AI is quickly outgrowing healthcare's legal frameworks, leaving a regulatory void with real-world consequences. With questions about patient safety, usage and liability left unanswered, doctors have become reluctant to use clinical AI tools (Skills for Health), delaying the roll out of a technology that might ease the overwhelming strain on our healthcare system.
But delay is not the only risk. The greater danger is that badly designed regulation penalises those trying to follow the rules, while leaving generic AI apps, which are not purpose-built for healthcare and may not protect patient data, only a browser tab away.

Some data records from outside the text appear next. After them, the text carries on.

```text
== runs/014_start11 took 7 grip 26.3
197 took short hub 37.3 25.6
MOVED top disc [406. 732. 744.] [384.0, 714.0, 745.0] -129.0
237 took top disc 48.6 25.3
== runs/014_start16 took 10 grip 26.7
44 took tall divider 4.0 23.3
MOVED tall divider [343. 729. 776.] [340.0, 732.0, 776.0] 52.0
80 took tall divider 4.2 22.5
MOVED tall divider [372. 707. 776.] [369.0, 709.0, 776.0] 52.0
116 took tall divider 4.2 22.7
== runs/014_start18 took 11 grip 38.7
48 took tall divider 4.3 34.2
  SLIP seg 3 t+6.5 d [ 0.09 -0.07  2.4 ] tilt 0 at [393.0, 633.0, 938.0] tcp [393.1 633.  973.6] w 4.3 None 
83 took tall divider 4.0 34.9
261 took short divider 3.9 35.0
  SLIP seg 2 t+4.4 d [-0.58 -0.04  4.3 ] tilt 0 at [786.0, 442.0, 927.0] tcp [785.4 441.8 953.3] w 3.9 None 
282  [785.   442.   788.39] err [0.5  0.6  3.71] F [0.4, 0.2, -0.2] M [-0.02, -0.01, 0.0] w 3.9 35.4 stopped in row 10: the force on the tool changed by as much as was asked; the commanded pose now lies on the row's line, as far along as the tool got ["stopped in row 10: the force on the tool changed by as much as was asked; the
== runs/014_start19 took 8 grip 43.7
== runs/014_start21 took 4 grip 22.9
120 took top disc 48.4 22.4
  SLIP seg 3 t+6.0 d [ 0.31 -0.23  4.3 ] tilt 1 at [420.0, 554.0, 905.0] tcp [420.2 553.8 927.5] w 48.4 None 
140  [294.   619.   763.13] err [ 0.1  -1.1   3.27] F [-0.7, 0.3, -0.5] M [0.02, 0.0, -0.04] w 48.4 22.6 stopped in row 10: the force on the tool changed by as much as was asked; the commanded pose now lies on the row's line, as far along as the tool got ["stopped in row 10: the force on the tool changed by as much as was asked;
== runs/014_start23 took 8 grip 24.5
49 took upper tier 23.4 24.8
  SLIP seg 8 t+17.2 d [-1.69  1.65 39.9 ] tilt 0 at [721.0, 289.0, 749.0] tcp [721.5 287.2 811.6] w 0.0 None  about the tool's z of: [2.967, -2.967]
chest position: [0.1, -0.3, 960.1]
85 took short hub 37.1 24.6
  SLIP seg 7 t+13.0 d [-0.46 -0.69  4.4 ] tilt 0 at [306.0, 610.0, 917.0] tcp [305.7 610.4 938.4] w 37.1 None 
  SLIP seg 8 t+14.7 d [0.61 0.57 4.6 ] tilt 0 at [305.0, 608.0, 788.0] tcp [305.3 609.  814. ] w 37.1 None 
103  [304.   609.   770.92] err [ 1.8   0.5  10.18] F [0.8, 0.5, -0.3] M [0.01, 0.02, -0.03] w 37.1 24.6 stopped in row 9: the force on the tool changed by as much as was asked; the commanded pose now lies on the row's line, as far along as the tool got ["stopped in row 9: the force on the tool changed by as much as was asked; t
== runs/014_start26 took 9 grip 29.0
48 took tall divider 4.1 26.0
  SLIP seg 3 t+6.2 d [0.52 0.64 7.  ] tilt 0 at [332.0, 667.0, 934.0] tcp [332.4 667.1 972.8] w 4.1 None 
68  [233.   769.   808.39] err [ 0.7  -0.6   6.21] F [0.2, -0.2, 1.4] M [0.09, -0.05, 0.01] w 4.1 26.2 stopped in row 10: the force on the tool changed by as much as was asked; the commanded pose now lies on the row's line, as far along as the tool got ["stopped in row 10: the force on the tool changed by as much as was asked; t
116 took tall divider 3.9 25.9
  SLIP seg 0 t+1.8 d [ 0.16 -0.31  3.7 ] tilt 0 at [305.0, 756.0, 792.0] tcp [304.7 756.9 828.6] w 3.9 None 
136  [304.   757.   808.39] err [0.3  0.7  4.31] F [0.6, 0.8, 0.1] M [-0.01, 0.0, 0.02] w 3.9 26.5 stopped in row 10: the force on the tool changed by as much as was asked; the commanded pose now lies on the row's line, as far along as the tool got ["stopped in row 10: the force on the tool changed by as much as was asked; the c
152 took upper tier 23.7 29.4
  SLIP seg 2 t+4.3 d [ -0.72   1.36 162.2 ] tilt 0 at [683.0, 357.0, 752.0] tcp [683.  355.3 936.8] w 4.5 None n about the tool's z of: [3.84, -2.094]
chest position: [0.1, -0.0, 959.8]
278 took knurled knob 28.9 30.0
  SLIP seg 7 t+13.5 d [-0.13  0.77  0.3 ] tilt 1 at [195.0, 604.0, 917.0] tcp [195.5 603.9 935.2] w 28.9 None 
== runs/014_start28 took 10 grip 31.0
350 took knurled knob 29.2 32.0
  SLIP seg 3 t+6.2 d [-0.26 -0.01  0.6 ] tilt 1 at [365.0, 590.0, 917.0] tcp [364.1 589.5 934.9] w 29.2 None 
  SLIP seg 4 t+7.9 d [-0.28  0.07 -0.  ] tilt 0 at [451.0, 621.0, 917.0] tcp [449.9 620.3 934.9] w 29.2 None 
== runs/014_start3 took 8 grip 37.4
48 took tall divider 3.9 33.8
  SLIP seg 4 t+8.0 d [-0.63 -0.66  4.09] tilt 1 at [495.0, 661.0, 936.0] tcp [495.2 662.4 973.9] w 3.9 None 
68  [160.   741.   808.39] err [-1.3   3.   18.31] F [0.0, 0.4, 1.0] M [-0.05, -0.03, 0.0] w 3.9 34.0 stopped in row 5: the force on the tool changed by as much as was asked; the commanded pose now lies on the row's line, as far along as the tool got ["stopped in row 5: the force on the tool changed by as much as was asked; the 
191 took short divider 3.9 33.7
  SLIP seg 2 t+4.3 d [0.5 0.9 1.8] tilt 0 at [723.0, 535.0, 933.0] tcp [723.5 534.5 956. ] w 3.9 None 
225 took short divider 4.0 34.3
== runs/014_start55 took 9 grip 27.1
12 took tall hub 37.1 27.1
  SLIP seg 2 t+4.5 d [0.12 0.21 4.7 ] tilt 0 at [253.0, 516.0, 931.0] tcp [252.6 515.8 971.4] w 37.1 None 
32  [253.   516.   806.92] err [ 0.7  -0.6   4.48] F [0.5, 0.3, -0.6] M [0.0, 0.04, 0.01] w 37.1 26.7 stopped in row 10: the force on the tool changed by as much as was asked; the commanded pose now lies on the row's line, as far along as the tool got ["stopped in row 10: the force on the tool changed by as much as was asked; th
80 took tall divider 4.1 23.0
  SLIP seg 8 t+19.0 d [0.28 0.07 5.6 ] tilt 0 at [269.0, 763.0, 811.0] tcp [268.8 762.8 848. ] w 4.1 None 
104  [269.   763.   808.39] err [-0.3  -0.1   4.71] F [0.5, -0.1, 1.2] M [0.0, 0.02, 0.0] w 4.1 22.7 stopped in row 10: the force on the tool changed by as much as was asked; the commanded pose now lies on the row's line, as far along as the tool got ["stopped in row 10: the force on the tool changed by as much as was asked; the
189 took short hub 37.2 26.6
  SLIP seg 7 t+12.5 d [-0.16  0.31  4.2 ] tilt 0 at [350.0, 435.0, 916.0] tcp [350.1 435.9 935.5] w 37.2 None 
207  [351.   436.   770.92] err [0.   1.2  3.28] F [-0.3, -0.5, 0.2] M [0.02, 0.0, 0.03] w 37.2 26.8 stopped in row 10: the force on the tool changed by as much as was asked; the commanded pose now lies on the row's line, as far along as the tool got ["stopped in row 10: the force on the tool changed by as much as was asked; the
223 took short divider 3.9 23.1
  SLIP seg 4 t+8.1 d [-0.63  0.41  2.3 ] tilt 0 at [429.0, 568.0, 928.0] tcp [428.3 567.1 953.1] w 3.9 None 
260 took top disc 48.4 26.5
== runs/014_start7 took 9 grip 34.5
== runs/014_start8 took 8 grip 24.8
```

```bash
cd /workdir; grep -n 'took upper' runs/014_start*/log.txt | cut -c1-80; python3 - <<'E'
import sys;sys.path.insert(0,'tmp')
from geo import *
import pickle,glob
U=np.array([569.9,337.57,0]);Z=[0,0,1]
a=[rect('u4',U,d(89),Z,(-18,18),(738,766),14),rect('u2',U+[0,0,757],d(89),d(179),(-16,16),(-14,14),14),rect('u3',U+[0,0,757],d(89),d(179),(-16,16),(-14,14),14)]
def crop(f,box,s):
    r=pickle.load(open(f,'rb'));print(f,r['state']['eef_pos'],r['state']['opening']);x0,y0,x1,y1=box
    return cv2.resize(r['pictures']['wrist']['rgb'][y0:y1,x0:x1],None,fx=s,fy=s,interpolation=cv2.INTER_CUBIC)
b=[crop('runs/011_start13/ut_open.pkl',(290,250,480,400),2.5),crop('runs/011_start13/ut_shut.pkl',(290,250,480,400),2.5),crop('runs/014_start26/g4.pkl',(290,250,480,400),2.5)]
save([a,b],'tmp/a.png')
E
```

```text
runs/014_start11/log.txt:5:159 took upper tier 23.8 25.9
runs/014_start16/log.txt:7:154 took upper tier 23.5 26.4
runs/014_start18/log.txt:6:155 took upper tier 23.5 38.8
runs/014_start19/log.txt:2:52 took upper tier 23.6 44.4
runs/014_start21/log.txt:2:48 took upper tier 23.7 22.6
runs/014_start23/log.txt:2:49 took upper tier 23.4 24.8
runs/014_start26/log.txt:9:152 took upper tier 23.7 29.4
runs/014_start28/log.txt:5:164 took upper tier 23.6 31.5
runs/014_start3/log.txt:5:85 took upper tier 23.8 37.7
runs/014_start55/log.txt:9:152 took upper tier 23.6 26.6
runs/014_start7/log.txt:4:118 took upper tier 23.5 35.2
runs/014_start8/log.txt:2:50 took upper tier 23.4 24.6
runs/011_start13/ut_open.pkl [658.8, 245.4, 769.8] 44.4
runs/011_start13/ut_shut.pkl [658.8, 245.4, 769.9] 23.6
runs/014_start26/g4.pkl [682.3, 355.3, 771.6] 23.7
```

I used to be an NHS doctor; I've felt the pressure doctors are under. But I've also seen how clinical AI tools can lighten the weight placed on doctors: cutting documentation time (NIH), reducing A&E waiting times (The Guardian) and improving patient outcomes (GOSH). If we're to see these benefits at scale, and soon, we need to balance safety with timely implementation of clinical AI.
The answer is not simply more regulation. It's smarter, clearer and more proportionate regulation: national standards that are simple and affordable enough for innovators and healthcare providers to follow, paired with the ability for healthcare institutions to govern AI usage at a granular level. This would allow healthcare institutions to manage AI risks with precision and speed, in ways that work for them.
What would this look like?
The UK already has some of the ingredients for this blended governance model. Healthcare-specific regulators and public bodies set part of the baseline, while NHS trusts act as the granular decision-making layer, developing their own AI implementation and governance frameworks.
But the UK model has its shortcomings and these demonstrate how important it is that regulation is clear and navigable. One of the clearest weaknesses of the UK's approach is how it approves clinical AI. The path to approval is slow, expensive and opaque. Although it's done in patients' best interests, the complicated route actually puts patient safety at risk. Those trying hardest to develop safe, compliant tools face the greatest challenges, while generic AI remains easily accessible.
The best approach is a single national assurance process for clinical AI, covering key factors like clinical safety, data protection and interoperability. If a tool passes that test, then that approval should be recognised nationwide.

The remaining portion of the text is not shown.